Ni l’architecture ni le cinéma ne sont des arts intimes. À la différence du peintre devant sa toile, il s’agit de création collective qui impose de mobiliser un grand nombre de collaborations. Et dans ces deux médiums il s’agit de traduire des textes en formes. L’architecte reçoit un programme qui précise les fonctions, le site, le budget, les matériaux etc., mais ce ne sont que des textes qu’il doit transformer en élaborant une forme spatiale en trois dimensions. Un cinéaste travaille avec un scénario, et là aussi ce ne sont au départ que des mots. Le processus créatif consiste à convertir ces mots en images, en une forme temporelle. Dans le type de cinéma que je défends, il est possible de mettre en œuvre un processus artisanal, capable de se transformer en permanence pour accueillir le hasard et les contingences, en maintenant ouvert le dialogue avec l’équipe et la possibilité de constamment réinterpréter les paramètres du projet.

Lullaby to my father
Amos Gitaï suit le parcours de Munio, son père, né en 1909 en Silésie (Pologne), fils du métayer d'un junker prussien. À l'âge de 18 ans, Munio part à Berlin et à Dessau pour étudier au Bauhaus, auprès de Walter Gropius, Vassilli Kandinsky et Paul Klee. En 1933, le Bauhaus est fermé par les nazis, qui accusent Munio de trahison envers le peuple allemand. Munio est emprisonné, puis expulsé à Bâle. Il part pour la Palestine. À son arrivée à Haïfa, il entame une carrière d'architecte et il adapte les principes européens modernistes du Moyen-Orient.
« Le film est un voyage à la recherche des rapports entre un père et son fils, architecture et cinéma, événements historiques et fragments de souvenirs intimes. Cela tient du puzzle, et plus encore du kaléidoscope, les voix se mêlent tout comme les visages de Jeanne Moreau, Hanna Schygulla, les photos abîmées, les souvenirs, les vestiges. La quête est toute personnelle, c'est ainsi que, précisément, elle devient universelle, associant relation à sa terre et à l'histoire de celle-ci (le parcours de la famille Gitaï est indissociable de la fondation de l'État d'Israël), enracinement et vagabondage, attirance et répulsion. » (Pascal Mérigeau, CinéObs, 17 janvier 2013)

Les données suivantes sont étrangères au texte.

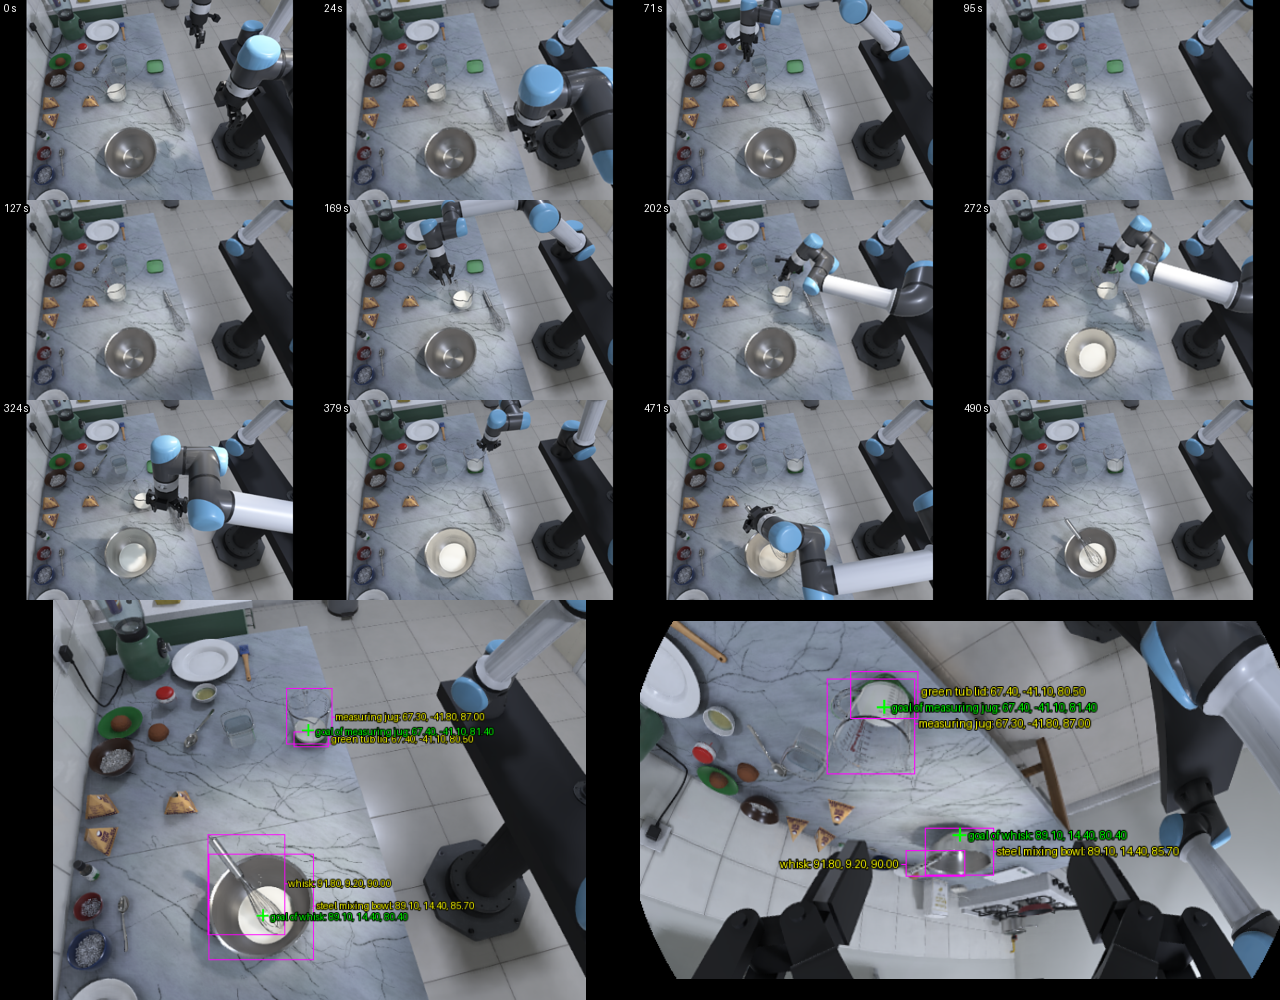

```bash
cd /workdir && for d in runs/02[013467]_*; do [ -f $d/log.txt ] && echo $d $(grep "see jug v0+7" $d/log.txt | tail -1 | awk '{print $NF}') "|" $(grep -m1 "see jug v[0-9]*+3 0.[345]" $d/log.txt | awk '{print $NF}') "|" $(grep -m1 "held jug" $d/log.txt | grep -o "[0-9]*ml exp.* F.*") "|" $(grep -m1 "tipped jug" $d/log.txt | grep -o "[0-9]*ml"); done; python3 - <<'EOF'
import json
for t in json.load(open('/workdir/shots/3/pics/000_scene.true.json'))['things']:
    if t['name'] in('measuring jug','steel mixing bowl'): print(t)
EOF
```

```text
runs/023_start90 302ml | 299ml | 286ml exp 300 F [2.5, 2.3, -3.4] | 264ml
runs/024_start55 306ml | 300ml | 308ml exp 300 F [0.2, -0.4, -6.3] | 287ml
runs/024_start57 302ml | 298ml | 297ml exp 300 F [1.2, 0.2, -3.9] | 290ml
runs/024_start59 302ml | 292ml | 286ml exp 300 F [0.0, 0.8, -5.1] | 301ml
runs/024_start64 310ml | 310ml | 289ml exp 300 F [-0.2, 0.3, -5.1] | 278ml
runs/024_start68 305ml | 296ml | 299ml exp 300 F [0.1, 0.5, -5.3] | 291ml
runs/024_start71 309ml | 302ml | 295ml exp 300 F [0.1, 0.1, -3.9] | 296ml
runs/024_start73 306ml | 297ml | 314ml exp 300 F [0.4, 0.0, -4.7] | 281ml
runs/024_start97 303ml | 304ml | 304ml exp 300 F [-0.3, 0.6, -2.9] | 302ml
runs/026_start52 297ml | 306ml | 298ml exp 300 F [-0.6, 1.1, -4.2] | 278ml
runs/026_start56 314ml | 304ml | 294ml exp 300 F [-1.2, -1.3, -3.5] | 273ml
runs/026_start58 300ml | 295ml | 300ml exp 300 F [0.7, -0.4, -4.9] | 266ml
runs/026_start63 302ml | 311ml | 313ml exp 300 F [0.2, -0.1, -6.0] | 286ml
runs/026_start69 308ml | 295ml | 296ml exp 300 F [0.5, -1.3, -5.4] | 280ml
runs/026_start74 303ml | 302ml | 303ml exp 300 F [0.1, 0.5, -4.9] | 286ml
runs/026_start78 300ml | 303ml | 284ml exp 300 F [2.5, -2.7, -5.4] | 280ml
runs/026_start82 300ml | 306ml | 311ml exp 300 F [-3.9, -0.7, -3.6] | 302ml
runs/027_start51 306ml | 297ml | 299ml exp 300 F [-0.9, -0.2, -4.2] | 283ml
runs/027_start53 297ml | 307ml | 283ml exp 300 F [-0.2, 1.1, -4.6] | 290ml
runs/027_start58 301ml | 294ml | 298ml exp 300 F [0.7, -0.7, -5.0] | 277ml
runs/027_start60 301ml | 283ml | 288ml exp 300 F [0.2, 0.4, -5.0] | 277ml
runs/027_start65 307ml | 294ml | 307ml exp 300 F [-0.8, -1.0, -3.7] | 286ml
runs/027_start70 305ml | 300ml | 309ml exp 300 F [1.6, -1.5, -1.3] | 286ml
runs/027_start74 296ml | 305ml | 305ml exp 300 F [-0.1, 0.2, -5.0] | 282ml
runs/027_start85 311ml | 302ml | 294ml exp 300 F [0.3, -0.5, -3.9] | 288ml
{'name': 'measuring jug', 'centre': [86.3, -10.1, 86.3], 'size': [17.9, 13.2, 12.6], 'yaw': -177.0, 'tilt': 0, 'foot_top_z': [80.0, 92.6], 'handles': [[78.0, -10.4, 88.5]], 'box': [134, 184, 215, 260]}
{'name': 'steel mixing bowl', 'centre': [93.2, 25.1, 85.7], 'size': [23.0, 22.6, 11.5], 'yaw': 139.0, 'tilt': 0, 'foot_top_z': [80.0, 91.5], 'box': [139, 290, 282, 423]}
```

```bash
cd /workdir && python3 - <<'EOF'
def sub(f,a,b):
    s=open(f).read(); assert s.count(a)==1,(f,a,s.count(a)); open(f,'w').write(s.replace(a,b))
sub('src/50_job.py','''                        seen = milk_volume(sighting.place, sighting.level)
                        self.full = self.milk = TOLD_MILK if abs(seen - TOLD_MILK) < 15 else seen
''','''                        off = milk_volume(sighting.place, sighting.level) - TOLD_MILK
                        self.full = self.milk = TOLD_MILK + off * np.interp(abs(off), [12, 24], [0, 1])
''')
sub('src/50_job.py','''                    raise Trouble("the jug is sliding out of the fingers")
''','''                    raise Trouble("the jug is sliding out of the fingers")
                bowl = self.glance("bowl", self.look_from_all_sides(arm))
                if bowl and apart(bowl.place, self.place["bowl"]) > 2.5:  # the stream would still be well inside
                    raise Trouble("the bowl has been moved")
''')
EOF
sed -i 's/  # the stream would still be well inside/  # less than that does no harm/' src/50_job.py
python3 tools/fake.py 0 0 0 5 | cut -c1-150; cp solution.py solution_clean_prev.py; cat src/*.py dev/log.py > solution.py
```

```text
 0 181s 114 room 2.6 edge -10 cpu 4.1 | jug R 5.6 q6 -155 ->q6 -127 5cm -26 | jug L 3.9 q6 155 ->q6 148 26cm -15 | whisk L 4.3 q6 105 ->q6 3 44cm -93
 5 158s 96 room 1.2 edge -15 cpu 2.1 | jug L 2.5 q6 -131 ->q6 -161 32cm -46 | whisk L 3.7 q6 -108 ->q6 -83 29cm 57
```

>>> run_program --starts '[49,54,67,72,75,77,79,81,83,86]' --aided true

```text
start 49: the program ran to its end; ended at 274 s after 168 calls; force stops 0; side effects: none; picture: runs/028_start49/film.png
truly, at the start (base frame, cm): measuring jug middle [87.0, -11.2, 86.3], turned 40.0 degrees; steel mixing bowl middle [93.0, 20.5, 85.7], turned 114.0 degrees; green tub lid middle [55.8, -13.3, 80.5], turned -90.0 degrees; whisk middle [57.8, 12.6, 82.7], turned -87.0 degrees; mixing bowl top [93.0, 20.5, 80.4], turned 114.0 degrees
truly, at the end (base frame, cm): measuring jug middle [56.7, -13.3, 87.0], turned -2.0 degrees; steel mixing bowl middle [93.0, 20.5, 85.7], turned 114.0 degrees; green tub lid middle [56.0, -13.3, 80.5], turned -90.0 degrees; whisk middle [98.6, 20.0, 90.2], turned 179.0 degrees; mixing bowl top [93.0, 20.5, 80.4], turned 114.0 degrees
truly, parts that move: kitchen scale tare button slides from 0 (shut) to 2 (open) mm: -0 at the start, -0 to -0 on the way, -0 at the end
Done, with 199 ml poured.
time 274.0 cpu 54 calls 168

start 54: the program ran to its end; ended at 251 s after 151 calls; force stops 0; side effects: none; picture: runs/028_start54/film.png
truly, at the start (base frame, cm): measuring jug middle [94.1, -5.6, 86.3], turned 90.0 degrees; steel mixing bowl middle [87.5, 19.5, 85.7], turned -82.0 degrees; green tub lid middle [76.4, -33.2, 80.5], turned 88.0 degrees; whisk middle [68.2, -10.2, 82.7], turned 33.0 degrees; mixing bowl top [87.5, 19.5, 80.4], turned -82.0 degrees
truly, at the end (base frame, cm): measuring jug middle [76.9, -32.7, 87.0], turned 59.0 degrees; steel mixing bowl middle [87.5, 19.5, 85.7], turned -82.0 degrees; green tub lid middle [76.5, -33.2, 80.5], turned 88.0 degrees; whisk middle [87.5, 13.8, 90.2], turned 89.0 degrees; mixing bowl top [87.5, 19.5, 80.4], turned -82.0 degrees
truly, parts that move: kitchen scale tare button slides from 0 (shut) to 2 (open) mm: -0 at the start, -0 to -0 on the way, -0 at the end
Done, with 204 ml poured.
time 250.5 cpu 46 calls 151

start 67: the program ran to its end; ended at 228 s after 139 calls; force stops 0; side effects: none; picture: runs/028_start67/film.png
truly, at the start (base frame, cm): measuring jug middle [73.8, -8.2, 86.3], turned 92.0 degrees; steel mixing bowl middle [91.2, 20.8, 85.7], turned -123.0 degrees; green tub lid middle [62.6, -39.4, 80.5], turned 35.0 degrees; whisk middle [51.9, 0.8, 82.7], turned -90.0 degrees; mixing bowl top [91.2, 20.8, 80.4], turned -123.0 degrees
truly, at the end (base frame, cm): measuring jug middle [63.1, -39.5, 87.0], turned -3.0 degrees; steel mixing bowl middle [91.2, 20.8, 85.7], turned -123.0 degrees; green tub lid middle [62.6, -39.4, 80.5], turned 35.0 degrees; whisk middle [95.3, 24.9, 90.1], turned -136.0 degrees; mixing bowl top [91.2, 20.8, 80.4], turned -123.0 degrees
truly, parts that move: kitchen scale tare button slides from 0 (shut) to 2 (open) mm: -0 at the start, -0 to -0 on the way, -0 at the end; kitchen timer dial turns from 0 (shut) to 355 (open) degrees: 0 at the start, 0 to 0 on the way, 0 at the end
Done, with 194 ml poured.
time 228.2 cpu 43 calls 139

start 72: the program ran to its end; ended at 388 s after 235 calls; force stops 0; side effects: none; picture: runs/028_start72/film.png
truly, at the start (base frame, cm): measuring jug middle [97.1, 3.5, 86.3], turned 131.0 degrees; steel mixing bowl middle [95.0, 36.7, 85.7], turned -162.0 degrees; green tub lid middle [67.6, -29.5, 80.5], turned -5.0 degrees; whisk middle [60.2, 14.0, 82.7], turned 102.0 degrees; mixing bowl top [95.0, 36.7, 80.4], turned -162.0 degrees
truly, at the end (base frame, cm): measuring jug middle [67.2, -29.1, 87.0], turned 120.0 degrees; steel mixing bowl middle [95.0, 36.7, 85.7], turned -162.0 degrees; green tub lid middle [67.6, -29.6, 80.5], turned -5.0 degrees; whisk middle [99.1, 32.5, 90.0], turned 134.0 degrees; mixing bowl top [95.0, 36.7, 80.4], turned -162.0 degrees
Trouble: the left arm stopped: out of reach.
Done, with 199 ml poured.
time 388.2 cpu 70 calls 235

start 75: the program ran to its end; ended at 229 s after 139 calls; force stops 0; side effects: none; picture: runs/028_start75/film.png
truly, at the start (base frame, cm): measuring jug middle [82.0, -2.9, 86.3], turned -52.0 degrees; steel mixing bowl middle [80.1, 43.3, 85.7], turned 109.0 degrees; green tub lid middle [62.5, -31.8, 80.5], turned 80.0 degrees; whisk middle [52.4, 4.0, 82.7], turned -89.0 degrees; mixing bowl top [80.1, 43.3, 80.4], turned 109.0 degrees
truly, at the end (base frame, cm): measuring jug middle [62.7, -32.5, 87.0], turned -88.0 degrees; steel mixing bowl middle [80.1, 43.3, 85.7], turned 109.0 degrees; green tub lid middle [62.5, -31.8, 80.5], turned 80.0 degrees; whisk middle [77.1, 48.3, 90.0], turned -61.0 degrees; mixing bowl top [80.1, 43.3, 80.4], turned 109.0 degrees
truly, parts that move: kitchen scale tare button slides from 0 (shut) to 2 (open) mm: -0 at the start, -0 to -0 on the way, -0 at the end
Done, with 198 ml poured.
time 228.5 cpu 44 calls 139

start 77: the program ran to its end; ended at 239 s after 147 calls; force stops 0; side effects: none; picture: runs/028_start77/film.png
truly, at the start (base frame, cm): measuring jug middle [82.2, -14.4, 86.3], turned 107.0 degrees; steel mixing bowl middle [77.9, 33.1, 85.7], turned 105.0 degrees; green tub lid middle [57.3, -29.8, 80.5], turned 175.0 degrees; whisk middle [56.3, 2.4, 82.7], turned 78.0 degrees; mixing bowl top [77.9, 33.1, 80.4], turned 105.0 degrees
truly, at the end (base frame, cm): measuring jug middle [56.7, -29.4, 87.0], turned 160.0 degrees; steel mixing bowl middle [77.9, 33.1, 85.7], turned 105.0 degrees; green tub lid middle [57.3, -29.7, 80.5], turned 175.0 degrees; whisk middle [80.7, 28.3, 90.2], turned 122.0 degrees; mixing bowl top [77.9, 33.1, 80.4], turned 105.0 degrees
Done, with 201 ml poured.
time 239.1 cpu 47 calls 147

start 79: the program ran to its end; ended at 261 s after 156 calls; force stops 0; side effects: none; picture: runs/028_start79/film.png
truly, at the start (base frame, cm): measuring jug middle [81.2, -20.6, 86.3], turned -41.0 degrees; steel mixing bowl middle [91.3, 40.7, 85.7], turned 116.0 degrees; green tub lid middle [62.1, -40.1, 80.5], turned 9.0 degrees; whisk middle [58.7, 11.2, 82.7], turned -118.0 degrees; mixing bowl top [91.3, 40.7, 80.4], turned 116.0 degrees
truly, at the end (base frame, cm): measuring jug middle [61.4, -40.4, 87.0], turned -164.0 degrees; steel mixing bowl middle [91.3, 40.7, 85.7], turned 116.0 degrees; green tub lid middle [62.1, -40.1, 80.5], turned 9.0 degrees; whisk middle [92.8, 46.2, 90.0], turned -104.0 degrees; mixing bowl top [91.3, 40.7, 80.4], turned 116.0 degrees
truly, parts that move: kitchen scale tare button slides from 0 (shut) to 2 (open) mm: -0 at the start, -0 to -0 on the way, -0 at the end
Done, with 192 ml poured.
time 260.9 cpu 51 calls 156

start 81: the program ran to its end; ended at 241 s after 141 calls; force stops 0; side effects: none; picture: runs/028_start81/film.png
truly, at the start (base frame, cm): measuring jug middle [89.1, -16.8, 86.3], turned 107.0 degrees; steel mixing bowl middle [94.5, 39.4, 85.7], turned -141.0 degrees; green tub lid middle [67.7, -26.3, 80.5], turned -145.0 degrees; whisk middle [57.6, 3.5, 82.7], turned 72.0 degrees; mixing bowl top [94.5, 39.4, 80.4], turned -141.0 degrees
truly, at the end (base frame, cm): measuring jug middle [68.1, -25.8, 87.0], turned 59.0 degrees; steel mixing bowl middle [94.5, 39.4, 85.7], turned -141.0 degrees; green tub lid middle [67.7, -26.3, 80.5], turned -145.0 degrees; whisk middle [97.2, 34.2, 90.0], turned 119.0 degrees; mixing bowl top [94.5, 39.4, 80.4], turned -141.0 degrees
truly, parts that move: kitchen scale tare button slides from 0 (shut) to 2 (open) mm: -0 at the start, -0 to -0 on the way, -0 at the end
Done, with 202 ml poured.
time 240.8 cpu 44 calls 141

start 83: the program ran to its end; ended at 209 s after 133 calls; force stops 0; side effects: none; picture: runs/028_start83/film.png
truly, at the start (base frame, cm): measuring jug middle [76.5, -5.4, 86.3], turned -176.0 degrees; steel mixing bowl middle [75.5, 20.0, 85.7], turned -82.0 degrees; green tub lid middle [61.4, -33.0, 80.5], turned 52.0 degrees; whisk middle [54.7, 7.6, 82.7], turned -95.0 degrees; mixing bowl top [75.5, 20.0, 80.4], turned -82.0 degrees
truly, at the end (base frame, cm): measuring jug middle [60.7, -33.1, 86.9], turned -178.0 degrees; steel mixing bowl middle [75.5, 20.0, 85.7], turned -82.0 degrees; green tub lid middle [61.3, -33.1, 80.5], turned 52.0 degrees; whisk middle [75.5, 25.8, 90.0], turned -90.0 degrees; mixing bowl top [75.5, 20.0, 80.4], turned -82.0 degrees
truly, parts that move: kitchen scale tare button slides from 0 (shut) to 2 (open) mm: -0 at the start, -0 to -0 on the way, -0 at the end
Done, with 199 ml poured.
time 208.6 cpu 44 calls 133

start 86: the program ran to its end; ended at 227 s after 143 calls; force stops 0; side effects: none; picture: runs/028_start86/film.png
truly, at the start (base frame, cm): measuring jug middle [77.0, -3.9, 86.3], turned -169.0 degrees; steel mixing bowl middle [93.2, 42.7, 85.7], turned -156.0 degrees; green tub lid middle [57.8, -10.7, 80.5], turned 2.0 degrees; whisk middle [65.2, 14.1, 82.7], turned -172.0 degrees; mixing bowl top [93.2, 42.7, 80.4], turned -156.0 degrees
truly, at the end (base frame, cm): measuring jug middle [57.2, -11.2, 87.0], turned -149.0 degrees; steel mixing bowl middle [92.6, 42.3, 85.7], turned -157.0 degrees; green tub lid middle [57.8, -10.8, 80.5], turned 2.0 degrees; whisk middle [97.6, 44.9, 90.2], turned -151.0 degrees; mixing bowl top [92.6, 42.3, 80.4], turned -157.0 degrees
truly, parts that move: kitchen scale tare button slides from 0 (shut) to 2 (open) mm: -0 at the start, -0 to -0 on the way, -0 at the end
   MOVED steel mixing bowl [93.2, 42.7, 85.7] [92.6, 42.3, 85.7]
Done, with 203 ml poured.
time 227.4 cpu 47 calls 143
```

Lullaby to my father (2011), version intégrale

Lettres reçues par Munio Weinraub lors de ses études au Bauhaus, puis après son expulsion en Suisse :

Lettre Munio bauhaus 1

Attestation de Mies van der Rohe certifiant que Munio Weinraub a supervisé la construction du pavillon allemand pour l’exposition « L’habitat de notre temps », en travaillant dans son atelier de novembre 1930 à mai 1931. Archives personnelles d’Amos Gitaï.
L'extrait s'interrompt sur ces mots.